I called my nurse (yes, again!) at the Center for Restorative Breast Surgery this morning and told her about some of this. I asked if the doctor could prescribe an anti-depressant for me. I feel like there is no sense for me to try to keep fighting these sad feelings on my own when there’s an easy answer to it. She didn’t think it was going to be a problem and is going to call me back. I’m still waiting for the call. I’m assuming by this time tomorrow I will have swallowed my first pill.
I don’t feel ashamed for reaching out for help. I don’t think I’m ‘less than’ and I don’t think I’m a failure. I think I’m just a person that’s going through a lot in life right now, and I want to see the bright side as often as I can. This past year I’ve done all I can to make the best out of bad situations. I thought that if I couldn’t find the silver lining on the cloud, maybe I could just BE the silver lining on the cloud. I have a lot around me to be grateful for, and I think it’s okay to be seeking outside help in dealing with this.
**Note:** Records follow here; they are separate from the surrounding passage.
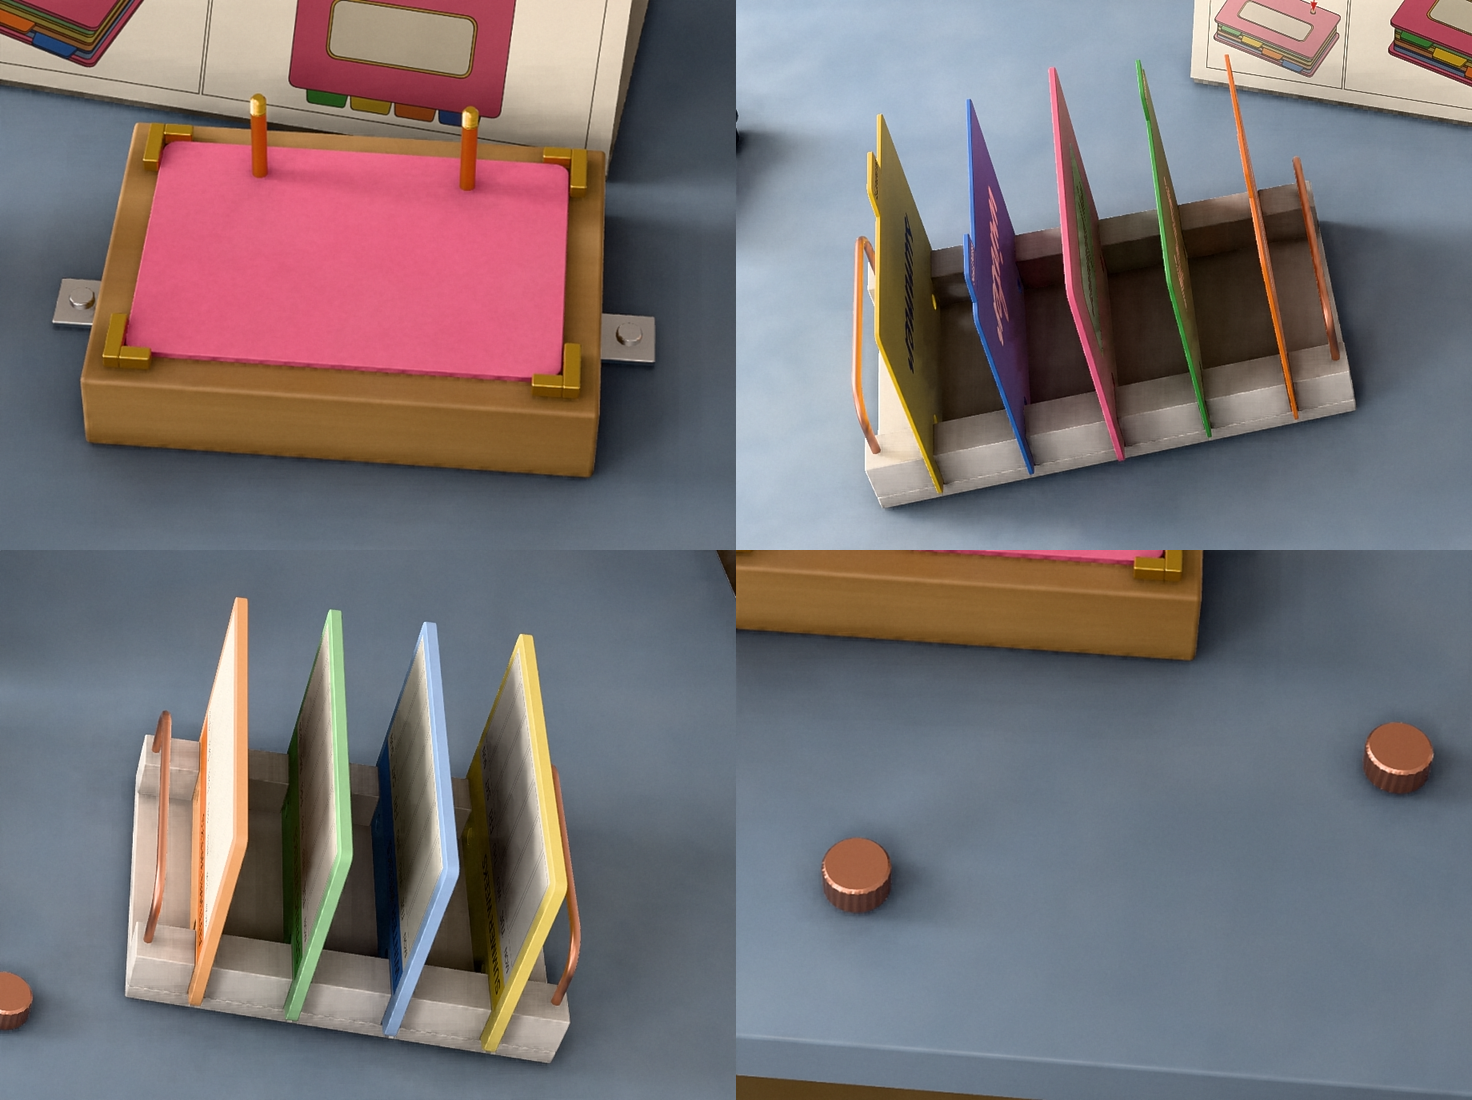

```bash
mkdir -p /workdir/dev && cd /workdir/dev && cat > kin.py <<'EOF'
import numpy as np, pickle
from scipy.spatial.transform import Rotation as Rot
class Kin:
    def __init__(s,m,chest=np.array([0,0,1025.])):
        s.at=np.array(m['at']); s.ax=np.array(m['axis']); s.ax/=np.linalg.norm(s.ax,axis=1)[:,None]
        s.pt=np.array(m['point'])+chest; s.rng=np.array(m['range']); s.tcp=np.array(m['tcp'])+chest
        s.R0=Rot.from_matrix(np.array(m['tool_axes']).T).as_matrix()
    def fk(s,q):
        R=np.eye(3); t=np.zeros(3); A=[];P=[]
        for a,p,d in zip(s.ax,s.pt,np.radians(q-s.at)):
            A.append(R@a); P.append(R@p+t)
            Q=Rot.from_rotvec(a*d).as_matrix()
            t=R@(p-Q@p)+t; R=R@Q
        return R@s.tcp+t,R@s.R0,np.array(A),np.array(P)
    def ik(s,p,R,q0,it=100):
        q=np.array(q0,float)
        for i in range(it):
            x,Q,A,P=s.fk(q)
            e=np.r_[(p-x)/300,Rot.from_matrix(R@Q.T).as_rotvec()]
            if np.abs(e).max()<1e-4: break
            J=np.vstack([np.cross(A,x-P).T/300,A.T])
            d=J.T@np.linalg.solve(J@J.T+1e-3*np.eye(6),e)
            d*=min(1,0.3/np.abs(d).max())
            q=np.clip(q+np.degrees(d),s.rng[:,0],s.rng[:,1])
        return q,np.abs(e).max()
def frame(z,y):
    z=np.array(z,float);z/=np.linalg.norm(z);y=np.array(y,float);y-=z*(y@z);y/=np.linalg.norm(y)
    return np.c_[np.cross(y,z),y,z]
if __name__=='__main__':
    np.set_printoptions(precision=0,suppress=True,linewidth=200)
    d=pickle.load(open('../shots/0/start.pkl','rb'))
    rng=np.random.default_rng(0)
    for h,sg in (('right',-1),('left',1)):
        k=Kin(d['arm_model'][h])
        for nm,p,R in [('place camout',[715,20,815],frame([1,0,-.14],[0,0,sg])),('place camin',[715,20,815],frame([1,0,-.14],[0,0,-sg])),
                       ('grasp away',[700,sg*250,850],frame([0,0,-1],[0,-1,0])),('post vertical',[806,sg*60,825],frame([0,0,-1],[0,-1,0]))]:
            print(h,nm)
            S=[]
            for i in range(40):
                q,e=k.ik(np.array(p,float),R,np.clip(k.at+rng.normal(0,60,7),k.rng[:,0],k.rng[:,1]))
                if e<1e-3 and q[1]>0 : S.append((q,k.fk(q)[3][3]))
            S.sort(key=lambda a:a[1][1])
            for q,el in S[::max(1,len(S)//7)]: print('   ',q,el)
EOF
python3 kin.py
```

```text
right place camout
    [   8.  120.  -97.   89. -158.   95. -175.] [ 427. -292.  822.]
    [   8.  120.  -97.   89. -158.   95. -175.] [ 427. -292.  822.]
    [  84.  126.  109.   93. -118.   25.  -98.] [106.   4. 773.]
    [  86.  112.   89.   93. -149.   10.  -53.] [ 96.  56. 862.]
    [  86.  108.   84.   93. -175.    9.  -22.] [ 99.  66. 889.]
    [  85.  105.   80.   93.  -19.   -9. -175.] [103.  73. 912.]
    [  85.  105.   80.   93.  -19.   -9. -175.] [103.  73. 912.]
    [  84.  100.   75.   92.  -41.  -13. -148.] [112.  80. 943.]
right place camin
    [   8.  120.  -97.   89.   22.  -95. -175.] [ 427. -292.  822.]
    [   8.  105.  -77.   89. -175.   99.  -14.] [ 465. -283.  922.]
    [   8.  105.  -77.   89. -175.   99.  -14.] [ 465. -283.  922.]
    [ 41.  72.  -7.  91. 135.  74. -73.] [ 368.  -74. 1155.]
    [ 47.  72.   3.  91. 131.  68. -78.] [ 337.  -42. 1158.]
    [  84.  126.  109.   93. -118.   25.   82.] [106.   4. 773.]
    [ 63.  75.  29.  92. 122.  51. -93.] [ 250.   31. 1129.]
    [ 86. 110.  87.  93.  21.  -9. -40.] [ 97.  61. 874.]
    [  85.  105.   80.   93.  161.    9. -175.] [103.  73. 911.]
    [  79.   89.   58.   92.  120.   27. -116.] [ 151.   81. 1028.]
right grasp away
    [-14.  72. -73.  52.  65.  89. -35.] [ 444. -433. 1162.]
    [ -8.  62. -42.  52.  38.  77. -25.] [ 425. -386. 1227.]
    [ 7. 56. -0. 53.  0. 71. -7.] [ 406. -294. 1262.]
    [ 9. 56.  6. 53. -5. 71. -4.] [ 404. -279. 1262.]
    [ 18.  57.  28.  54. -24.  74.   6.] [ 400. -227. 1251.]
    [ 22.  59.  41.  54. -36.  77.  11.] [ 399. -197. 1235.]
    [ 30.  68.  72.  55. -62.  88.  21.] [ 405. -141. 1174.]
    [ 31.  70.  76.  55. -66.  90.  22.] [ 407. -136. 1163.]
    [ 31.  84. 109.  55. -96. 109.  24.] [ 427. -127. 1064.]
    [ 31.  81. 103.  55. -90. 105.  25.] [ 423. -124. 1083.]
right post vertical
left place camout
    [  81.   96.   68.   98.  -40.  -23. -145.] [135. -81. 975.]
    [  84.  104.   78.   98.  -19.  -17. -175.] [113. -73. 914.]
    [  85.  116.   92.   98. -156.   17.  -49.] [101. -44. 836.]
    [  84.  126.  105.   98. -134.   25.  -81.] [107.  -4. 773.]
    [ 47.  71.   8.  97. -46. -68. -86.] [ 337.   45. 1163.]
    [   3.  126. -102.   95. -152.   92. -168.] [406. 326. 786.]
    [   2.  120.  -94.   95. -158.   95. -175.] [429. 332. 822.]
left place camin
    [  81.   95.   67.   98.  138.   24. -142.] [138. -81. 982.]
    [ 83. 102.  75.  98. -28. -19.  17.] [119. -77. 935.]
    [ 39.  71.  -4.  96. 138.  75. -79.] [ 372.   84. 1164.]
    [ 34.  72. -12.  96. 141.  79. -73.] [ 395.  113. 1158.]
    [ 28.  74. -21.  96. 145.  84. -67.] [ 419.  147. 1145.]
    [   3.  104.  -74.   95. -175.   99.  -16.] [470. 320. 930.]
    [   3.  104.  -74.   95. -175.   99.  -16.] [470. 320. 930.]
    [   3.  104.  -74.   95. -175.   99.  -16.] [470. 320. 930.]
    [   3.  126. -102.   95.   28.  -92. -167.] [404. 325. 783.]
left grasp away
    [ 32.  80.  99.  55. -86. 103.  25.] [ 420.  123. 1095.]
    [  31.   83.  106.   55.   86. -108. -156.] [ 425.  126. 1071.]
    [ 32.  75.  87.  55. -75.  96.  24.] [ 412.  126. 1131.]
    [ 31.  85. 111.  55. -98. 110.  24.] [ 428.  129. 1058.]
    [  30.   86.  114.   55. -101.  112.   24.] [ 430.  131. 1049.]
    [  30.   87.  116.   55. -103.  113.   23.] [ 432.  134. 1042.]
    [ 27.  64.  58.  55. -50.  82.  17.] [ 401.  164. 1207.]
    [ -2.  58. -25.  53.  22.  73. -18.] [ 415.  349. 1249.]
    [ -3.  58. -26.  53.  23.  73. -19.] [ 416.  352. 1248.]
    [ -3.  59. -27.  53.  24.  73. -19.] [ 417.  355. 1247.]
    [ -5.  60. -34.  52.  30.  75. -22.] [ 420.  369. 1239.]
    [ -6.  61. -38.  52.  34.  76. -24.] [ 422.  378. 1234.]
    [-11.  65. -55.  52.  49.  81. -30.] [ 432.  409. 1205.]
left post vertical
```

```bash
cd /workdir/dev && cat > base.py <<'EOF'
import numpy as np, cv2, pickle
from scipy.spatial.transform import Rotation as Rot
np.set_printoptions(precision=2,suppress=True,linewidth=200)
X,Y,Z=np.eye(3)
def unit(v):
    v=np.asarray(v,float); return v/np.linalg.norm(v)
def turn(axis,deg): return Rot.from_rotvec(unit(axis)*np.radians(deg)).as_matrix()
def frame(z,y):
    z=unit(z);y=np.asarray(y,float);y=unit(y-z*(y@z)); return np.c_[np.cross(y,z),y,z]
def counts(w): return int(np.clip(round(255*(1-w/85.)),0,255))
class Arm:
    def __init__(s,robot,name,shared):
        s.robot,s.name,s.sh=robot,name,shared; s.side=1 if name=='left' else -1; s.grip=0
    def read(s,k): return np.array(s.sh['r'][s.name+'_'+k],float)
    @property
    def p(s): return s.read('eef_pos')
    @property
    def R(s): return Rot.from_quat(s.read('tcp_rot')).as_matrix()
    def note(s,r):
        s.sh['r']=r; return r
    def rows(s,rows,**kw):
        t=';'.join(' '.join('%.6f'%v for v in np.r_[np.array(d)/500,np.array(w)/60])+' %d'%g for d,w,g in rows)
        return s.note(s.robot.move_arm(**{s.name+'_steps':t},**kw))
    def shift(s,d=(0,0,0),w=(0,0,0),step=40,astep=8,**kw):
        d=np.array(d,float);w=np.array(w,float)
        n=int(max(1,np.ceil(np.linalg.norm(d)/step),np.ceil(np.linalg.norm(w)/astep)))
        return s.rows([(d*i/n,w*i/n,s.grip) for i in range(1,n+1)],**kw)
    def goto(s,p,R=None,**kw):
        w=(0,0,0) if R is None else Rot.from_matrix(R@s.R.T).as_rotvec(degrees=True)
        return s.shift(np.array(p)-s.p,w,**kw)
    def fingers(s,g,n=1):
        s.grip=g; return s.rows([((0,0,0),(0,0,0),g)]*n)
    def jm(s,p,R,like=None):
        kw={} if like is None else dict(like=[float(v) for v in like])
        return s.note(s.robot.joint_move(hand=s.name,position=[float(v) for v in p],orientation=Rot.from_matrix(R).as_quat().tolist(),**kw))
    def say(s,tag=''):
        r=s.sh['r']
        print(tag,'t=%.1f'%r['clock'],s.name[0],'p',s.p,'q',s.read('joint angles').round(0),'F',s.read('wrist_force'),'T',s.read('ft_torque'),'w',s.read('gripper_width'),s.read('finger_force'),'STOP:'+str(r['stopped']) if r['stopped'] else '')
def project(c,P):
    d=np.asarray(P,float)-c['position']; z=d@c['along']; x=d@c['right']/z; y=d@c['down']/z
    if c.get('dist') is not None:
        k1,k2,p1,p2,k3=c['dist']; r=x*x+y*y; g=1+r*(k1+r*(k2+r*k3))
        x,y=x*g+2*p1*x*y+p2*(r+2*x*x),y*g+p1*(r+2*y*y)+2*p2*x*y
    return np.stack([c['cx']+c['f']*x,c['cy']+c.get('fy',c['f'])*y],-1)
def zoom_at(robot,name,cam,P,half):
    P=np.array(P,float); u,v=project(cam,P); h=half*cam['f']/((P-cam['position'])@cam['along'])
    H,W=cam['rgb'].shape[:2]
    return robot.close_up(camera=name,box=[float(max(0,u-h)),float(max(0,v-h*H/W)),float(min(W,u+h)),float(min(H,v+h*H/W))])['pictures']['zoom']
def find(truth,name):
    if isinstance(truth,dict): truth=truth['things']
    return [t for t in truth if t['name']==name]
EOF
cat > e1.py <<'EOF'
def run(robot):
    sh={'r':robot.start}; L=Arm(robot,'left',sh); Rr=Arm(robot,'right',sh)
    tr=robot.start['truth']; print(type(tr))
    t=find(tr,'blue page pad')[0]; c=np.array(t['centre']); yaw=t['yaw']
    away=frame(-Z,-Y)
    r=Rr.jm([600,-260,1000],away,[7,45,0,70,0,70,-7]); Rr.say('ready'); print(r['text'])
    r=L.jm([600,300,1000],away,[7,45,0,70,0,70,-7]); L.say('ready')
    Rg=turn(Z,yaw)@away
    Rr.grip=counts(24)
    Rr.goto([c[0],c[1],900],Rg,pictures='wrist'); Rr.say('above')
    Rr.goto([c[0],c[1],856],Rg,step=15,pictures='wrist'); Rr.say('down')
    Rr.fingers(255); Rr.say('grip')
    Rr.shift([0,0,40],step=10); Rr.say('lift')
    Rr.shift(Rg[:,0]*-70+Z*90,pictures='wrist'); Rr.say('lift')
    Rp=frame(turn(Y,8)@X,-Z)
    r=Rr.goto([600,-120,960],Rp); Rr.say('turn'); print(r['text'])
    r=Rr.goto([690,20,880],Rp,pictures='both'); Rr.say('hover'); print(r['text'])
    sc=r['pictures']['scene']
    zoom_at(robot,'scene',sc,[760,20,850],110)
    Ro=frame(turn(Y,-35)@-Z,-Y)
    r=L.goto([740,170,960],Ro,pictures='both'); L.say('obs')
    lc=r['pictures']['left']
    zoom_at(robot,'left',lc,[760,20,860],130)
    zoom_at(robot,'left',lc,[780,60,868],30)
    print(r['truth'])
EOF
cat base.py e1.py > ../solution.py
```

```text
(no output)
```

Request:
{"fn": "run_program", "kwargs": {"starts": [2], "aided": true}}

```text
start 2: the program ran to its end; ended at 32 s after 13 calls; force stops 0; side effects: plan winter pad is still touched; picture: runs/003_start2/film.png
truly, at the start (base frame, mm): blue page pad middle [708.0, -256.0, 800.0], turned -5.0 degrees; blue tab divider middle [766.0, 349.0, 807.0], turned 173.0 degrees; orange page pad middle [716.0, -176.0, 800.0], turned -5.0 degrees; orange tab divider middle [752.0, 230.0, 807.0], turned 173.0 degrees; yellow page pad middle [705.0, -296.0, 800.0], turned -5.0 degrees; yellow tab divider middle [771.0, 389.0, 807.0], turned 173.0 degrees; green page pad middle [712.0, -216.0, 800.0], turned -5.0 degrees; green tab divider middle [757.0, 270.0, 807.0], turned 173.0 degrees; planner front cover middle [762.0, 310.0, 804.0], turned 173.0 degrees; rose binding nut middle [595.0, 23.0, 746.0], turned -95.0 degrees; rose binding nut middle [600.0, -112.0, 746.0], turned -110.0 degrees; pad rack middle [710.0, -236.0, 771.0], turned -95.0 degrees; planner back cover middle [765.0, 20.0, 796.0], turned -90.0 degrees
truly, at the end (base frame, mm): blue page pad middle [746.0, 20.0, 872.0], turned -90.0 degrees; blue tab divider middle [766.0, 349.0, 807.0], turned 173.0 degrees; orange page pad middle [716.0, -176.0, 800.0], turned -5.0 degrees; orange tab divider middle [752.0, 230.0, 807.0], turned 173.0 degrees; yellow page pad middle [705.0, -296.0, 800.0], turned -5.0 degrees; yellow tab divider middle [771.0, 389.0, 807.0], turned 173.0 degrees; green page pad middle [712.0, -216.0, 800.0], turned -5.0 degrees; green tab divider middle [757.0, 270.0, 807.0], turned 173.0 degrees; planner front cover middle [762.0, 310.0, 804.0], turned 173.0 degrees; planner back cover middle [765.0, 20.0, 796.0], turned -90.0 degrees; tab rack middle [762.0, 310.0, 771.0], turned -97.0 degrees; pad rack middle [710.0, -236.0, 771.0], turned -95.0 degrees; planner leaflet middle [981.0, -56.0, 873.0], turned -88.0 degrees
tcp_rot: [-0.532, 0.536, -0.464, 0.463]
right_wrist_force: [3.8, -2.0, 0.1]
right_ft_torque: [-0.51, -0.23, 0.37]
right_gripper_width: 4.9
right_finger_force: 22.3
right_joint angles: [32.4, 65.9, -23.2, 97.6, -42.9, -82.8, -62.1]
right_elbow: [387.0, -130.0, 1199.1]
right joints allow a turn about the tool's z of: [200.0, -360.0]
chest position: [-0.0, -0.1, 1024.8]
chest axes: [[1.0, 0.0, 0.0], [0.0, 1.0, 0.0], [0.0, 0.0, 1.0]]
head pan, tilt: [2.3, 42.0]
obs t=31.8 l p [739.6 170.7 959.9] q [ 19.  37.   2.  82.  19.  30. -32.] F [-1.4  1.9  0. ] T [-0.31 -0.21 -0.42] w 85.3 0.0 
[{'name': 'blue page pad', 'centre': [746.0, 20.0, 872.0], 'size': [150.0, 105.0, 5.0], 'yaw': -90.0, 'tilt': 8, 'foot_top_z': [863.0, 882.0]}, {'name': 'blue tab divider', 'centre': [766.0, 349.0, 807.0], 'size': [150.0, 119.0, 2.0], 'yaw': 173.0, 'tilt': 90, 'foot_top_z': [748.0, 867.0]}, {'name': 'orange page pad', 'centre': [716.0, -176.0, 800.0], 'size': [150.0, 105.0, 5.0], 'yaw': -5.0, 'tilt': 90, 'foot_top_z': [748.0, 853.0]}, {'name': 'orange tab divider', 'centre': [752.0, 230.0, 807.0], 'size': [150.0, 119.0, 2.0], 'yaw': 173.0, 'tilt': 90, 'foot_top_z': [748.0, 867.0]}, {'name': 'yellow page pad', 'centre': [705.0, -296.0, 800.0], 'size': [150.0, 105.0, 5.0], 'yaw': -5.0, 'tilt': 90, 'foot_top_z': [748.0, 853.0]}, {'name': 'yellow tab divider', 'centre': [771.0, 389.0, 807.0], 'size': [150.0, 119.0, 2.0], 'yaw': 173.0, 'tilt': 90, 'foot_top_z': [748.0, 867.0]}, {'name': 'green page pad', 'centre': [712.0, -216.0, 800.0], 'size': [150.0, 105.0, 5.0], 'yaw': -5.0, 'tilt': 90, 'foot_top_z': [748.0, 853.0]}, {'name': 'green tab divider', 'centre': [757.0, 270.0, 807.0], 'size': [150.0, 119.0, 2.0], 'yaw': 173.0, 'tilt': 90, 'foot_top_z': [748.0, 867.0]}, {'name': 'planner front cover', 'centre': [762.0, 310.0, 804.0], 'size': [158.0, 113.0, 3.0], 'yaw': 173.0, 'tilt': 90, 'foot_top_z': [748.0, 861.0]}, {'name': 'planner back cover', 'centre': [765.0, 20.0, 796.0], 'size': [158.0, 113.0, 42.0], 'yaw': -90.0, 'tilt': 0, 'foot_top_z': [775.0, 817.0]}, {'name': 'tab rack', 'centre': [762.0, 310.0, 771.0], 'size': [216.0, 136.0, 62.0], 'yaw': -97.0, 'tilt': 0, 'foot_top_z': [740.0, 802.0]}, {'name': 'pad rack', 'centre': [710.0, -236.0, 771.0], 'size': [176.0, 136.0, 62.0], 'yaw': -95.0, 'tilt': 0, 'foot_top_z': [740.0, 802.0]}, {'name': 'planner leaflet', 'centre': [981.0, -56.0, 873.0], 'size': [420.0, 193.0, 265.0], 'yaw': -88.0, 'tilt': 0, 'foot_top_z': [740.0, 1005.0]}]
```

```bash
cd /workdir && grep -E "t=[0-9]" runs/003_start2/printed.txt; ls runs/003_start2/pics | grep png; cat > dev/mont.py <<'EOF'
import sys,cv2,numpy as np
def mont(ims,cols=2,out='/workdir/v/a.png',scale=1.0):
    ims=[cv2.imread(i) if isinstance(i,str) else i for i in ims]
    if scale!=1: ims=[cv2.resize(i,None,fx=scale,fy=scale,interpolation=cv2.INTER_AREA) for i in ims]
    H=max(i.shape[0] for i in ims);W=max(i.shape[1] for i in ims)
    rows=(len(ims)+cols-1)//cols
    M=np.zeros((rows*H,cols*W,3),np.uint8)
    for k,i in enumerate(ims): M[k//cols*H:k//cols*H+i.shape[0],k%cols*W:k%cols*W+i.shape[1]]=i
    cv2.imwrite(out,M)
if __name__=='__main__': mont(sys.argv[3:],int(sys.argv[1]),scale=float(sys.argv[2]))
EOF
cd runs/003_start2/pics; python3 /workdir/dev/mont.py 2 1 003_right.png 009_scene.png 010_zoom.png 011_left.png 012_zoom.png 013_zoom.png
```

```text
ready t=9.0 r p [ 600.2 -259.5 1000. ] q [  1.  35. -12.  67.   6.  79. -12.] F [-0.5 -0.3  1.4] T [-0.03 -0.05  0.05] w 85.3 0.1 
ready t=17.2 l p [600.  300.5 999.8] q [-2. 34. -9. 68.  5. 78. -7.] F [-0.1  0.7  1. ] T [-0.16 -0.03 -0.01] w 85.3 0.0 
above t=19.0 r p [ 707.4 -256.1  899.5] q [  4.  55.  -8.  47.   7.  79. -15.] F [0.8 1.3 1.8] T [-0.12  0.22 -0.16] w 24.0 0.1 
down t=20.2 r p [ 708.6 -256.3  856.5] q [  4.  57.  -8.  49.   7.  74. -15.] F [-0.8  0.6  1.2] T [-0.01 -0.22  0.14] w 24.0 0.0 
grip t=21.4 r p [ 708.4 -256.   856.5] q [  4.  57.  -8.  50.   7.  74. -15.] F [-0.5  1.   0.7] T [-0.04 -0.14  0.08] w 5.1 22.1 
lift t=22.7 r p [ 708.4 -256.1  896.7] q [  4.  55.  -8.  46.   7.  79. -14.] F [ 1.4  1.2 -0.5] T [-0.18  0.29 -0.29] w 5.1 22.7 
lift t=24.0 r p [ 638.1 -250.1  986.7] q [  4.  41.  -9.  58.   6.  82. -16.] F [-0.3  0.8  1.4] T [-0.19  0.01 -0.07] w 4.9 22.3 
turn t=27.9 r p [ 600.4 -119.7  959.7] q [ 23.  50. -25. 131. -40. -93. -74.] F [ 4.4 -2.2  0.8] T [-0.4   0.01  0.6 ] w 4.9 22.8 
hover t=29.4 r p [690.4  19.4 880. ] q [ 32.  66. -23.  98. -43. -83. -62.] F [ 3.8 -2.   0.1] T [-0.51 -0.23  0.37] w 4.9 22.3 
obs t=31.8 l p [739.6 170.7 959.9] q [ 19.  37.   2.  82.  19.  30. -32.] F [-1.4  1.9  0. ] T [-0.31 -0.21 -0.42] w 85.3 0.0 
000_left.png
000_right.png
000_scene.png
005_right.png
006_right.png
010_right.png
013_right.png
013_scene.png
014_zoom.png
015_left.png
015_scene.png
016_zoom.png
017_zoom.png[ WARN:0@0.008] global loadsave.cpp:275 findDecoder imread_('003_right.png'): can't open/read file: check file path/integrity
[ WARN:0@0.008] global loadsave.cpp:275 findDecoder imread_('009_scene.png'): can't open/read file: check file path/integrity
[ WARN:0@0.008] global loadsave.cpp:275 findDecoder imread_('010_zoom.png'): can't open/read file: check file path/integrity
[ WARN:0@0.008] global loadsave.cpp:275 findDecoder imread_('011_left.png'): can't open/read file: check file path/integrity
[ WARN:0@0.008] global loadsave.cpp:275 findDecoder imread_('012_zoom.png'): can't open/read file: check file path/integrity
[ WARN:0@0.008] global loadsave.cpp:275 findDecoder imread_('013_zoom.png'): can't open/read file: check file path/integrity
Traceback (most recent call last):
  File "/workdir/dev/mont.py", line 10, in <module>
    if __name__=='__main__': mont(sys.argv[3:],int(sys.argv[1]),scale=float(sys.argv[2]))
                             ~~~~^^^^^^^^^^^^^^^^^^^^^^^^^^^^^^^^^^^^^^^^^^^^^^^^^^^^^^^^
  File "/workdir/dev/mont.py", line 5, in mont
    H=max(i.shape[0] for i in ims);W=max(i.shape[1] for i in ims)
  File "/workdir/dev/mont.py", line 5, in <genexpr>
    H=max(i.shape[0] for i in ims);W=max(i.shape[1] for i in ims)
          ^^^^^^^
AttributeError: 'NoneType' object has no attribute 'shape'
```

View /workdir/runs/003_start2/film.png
I know in just a few short weeks I’ll be feeling better all around, and I know that when it’s over, it’s over. I know that as hard as this recovery is, it’s still easier than the very possible alternative. I can’t imagine going through all of this WHILE battling cancer. It’s why I couldn’t just wait around to get it. Well, one of the reasons. I still believe in what I did, I still believe in my choices. I still believe in ME. I just need a little help to remember all of this when I’m feeling down.
*Update – same day*
Shortly after posting this my nurse called me back. My doctor felt it best to prescribe an anti-anxiety pill rather than an anti-depressant – since it’s situational depression, and with him being out of state, along with the fact that anti-depressants can take a few weeks to work, he felt that Xanax would be a good alternative for now. He also said that anti-anxiety pills work a little quicker than the anti-depressant. If the depression persists after the six week mark I should see my general practitioner, but I was assured repeatedly that this is such a common emotion/problem to deal with directly after surgery, and they are sure that by six weeks I’ll be feeling ready to take on the world again. I’m sure they are right and am more than ready for that day!